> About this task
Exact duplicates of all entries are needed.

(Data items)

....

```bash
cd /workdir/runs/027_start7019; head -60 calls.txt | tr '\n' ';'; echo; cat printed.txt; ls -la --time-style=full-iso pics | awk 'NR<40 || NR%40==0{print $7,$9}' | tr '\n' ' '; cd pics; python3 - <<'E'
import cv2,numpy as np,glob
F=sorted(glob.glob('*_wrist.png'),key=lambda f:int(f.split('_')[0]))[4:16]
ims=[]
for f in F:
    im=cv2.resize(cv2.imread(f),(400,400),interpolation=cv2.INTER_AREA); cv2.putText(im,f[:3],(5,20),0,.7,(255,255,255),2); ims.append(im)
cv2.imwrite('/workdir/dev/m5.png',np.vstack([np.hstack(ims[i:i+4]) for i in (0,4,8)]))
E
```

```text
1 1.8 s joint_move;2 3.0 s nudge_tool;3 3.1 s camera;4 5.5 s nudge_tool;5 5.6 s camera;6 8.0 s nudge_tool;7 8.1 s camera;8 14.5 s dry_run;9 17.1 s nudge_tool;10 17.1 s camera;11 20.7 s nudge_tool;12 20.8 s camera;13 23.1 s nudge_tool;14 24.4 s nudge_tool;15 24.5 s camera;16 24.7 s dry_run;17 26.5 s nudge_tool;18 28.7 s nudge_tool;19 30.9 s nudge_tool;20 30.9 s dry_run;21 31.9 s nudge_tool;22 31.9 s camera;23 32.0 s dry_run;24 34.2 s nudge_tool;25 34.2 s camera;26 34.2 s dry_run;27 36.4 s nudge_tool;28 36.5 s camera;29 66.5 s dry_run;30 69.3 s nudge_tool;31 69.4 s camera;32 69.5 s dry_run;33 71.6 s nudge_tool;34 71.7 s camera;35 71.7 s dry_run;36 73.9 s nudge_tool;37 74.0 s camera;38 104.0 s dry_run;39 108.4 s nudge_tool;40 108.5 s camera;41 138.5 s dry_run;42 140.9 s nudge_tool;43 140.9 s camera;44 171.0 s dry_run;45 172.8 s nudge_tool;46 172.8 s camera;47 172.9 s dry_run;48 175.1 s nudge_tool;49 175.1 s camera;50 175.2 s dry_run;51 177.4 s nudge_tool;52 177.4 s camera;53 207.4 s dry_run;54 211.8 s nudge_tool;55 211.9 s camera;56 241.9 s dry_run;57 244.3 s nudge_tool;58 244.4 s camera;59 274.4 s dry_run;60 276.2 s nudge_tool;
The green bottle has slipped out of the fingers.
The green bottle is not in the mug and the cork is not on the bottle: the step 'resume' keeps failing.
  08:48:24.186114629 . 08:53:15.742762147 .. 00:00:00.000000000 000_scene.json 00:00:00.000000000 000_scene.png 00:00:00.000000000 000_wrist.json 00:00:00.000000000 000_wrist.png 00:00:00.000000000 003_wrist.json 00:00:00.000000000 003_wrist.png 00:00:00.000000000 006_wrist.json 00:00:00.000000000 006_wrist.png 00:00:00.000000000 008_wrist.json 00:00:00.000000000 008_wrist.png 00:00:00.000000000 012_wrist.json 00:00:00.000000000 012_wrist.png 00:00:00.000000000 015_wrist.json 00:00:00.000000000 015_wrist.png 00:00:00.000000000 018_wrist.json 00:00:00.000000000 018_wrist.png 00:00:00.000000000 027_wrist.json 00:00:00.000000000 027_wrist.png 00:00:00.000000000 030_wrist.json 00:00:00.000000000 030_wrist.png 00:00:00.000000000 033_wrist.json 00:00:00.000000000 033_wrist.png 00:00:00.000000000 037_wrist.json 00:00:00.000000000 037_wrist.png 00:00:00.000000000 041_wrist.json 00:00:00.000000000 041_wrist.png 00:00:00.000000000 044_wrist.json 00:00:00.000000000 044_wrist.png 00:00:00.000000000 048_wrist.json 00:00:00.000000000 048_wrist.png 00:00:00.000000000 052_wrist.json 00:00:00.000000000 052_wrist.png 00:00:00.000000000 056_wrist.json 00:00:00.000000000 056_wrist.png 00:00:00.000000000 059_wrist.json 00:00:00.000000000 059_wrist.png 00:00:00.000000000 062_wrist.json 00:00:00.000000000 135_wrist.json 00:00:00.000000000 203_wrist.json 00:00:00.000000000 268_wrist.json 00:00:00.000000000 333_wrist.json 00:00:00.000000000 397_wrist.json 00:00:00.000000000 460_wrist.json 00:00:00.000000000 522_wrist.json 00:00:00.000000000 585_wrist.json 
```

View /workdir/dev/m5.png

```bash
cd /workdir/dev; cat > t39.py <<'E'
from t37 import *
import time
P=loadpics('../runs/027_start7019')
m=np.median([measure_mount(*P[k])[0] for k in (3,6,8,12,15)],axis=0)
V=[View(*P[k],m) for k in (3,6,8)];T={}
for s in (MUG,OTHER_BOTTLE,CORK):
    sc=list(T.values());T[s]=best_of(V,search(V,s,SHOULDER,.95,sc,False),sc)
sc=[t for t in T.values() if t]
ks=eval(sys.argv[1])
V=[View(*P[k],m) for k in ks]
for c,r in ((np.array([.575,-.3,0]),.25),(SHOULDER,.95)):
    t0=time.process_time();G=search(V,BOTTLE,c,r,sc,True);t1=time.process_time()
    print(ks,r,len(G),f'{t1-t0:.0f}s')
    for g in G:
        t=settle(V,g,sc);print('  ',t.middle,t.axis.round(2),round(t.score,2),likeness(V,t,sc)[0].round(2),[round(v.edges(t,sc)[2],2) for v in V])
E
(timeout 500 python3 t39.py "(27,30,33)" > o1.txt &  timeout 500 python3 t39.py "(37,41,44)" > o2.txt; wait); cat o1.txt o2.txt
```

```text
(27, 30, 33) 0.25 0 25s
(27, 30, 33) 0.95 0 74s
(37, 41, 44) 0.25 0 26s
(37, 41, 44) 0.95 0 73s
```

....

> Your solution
```bash
cd /workdir/runs/027_start7019; head -60 calls.txt | tr '\n' ';'; echo; cat printed.txt; ls -la --time-style=full-iso pics | awk 'NR<40 || NR%40==0{print $7,$9}' | tr '\n' ' '; cd pics; python3 - <<'E'
import cv2,numpy as np,glob
F=sorted(glob.glob('*_wrist.png'),key=lambda f:int(f.split('_')[0]))[4:16]
ims=[]
for f in F:
    im=cv2.resize(cv2.imread(f),(400,400),interpolation=cv2.INTER_AREA); cv2.putText(im,f[:3],(5,20),0,.7,(255,255,255),2); ims.append(im)
cv2.imwrite('/workdir/dev/m5.png',np.vstack([np.hstack(ims[i:i+4]) for i in (0,4,8)]))
E
```

```text
1 1.8 s joint_move;2 3.0 s nudge_tool;3 3.1 s camera;4 5.5 s nudge_tool;5 5.6 s camera;6 8.0 s nudge_tool;7 8.1 s camera;8 14.5 s dry_run;9 17.1 s nudge_tool;10 17.1 s camera;11 20.7 s nudge_tool;12 20.8 s camera;13 23.1 s nudge_tool;14 24.4 s nudge_tool;15 24.5 s camera;16 24.7 s dry_run;17 26.5 s nudge_tool;18 28.7 s nudge_tool;19 30.9 s nudge_tool;20 30.9 s dry_run;21 31.9 s nudge_tool;22 31.9 s camera;23 32.0 s dry_run;24 34.2 s nudge_tool;25 34.2 s camera;26 34.2 s dry_run;27 36.4 s nudge_tool;28 36.5 s camera;29 66.5 s dry_run;30 69.3 s nudge_tool;31 69.4 s camera;32 69.5 s dry_run;33 71.6 s nudge_tool;34 71.7 s camera;35 71.7 s dry_run;36 73.9 s nudge_tool;37 74.0 s camera;38 104.0 s dry_run;39 108.4 s nudge_tool;40 108.5 s camera;41 138.5 s dry_run;42 140.9 s nudge_tool;43 140.9 s camera;44 171.0 s dry_run;45 172.8 s nudge_tool;46 172.8 s camera;47 172.9 s dry_run;48 175.1 s nudge_tool;49 175.1 s camera;50 175.2 s dry_run;51 177.4 s nudge_tool;52 177.4 s camera;53 207.4 s dry_run;54 211.8 s nudge_tool;55 211.9 s camera;56 241.9 s dry_run;57 244.3 s nudge_tool;58 244.4 s camera;59 274.4 s dry_run;60 276.2 s nudge_tool;
The green bottle has slipped out of the fingers.
The green bottle is not in the mug and the cork is not on the bottle: the step 'resume' keeps failing.
  08:48:24.186114629 . 08:53:15.742762147 .. 00:00:00.000000000 000_scene.json 00:00:00.000000000 000_scene.png 00:00:00.000000000 000_wrist.json 00:00:00.000000000 000_wrist.png 00:00:00.000000000 003_wrist.json 00:00:00.000000000 003_wrist.png 00:00:00.000000000 006_wrist.json 00:00:00.000000000 006_wrist.png 00:00:00.000000000 008_wrist.json 00:00:00.000000000 008_wrist.png 00:00:00.000000000 012_wrist.json 00:00:00.000000000 012_wrist.png 00:00:00.000000000 015_wrist.json 00:00:00.000000000 015_wrist.png 00:00:00.000000000 018_wrist.json 00:00:00.000000000 018_wrist.png 00:00:00.000000000 027_wrist.json 00:00:00.000000000 027_wrist.png 00:00:00.000000000 030_wrist.json 00:00:00.000000000 030_wrist.png 00:00:00.000000000 033_wrist.json 00:00:00.000000000 033_wrist.png 00:00:00.000000000 037_wrist.json 00:00:00.000000000 037_wrist.png 00:00:00.000000000 041_wrist.json 00:00:00.000000000 041_wrist.png 00:00:00.000000000 044_wrist.json 00:00:00.000000000 044_wrist.png 00:00:00.000000000 048_wrist.json 00:00:00.000000000 048_wrist.png 00:00:00.000000000 052_wrist.json 00:00:00.000000000 052_wrist.png 00:00:00.000000000 056_wrist.json 00:00:00.000000000 056_wrist.png 00:00:00.000000000 059_wrist.json 00:00:00.000000000 059_wrist.png 00:00:00.000000000 062_wrist.json 00:00:00.000000000 135_wrist.json 00:00:00.000000000 203_wrist.json 00:00:00.000000000 268_wrist.json 00:00:00.000000000 333_wrist.json 00:00:00.000000000 397_wrist.json 00:00:00.000000000 460_wrist.json 00:00:00.000000000 522_wrist.json 00:00:00.000000000 585_wrist.json 
```

View /workdir/dev/m5.png

```bash
cd /workdir/dev; cat > t39.py <<'E'
from t37 import *
import time
P=loadpics('../runs/027_start7019')
m=np.median([measure_mount(*P[k])[0] for k in (3,6,8,12,15)],axis=0)
V=[View(*P[k],m) for k in (3,6,8)];T={}
for s in (MUG,OTHER_BOTTLE,CORK):
    sc=list(T.values());T[s]=best_of(V,search(V,s,SHOULDER,.95,sc,False),sc)
sc=[t for t in T.values() if t]
ks=eval(sys.argv[1])
V=[View(*P[k],m) for k in ks]
for c,r in ((np.array([.575,-.3,0]),.25),(SHOULDER,.95)):
    t0=time.process_time();G=search(V,BOTTLE,c,r,sc,True);t1=time.process_time()
    print(ks,r,len(G),f'{t1-t0:.0f}s')
    for g in G:
        t=settle(V,g,sc);print('  ',t.middle,t.axis.round(2),round(t.score,2),likeness(V,t,sc)[0].round(2),[round(v.edges(t,sc)[2],2) for v in V])
E
(timeout 500 python3 t39.py "(27,30,33)" > o1.txt &  timeout 500 python3 t39.py "(37,41,44)" > o2.txt; wait); cat o1.txt o2.txt
```

```text
(27, 30, 33) 0.25 0 25s
(27, 30, 33) 0.95 0 74s
(37, 41, 44) 0.25 0 26s
(37, 41, 44) 0.95 0 73s
```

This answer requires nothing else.